The increasing popularity of video games during the early years of this decade opened up another avenue of inquiry for researchers. Since more than 90% of young people report that they sometimes play these games, and since some of the more popular games feature graphic and explicit violence (Doom, Grand Theft Auto), social concern over their impact was widespread. Results of some of the early studies in this area (for example, Silvern & Williamson, 1987) suggest that playing video games can lead to increased aggression levels in young children and is related to their self-concepts (Funk & Buchman, 1996). More recent research, however, has been inconclusive.
Results from both surveys and experiments have been mixed with some studies finding a relationship between exposure to violent games and antisocial behavior while others found no relationship. Meta-analyses have also reached different conclusions. For example, Anderson and Bushman (2001) and Anderson (2004) found a small but significant correlation between violent game-playing and aggression while Sherry (2001, 2007) concluded that no relationship existed. A meta-analysis by Ferguson (2007) suggested that publication bias, the tendency of journals to publish only those studies with significant effects, was a factor in those meta-analyses that found a significant link. When publication bias was controlled, Ferguson found no evidence that violent games were associated with aggressive behavior.
Research about the antisocial effects of pornography increased in the late 1980s but has recently declined. One controversial research area examined if prolonged exposure to nonviolent pornography had any antisocial effects (Donnerstein, Linz, & Penrod, 1987; Zillmann & Bryant, 1989; Allen, D’Alessio, & Brezgel, 1995). The most recent studies have focused on exposure to pornographic Internet sites. For example, Peter and Valkenburg (2008) found a link between exposure to pornographic Internet sites and adolescents’ positive attitudes toward casual sex.
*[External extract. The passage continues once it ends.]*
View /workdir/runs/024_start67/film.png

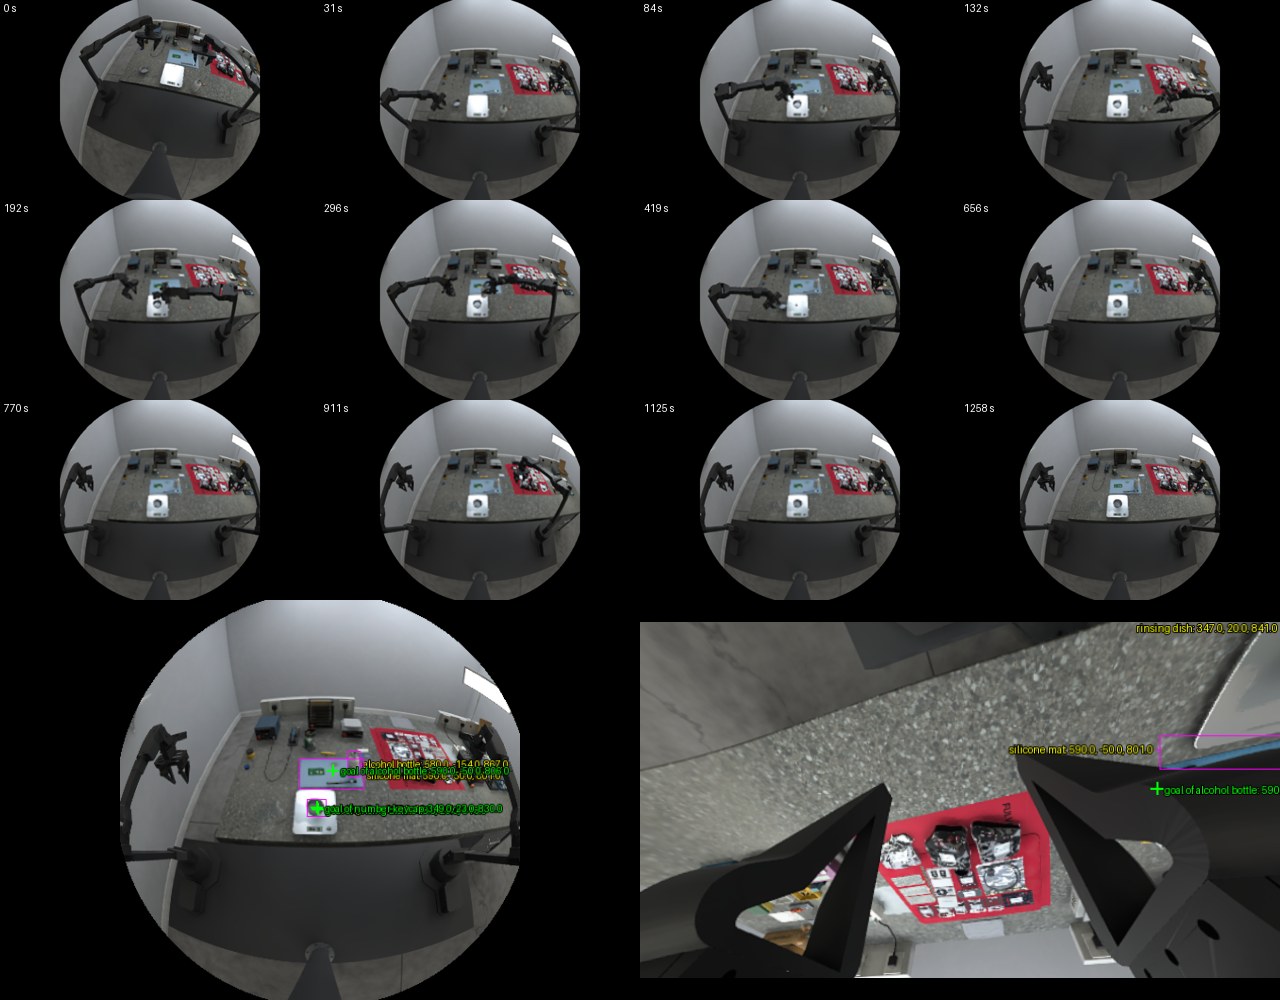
Research interest in the prosocial effects of media exposure decreased in the 1980s and has remained at low level into the end of the 2000s. Sprafkin and Rubinstein (1979) reported on a correlational study in which the viewing of prosocial television programs accounted for only 1% of the variance in an index of prosocial behavior exhibited in school. The apparent lack of a strong relationship between these two variables, coupled with the absence of general agreement on a definition of prosocial content, might have discouraged researchers from selecting this area. In any case, few studies of the media impact on prosocial behavior have appeared in the scholarly literature in the last five years. The meta-analysis of Anderson and Bushman (2001) found only a handful of prosocial studies to analyze but concluded that playing violent video games is linked to a decline in prosocial behavior.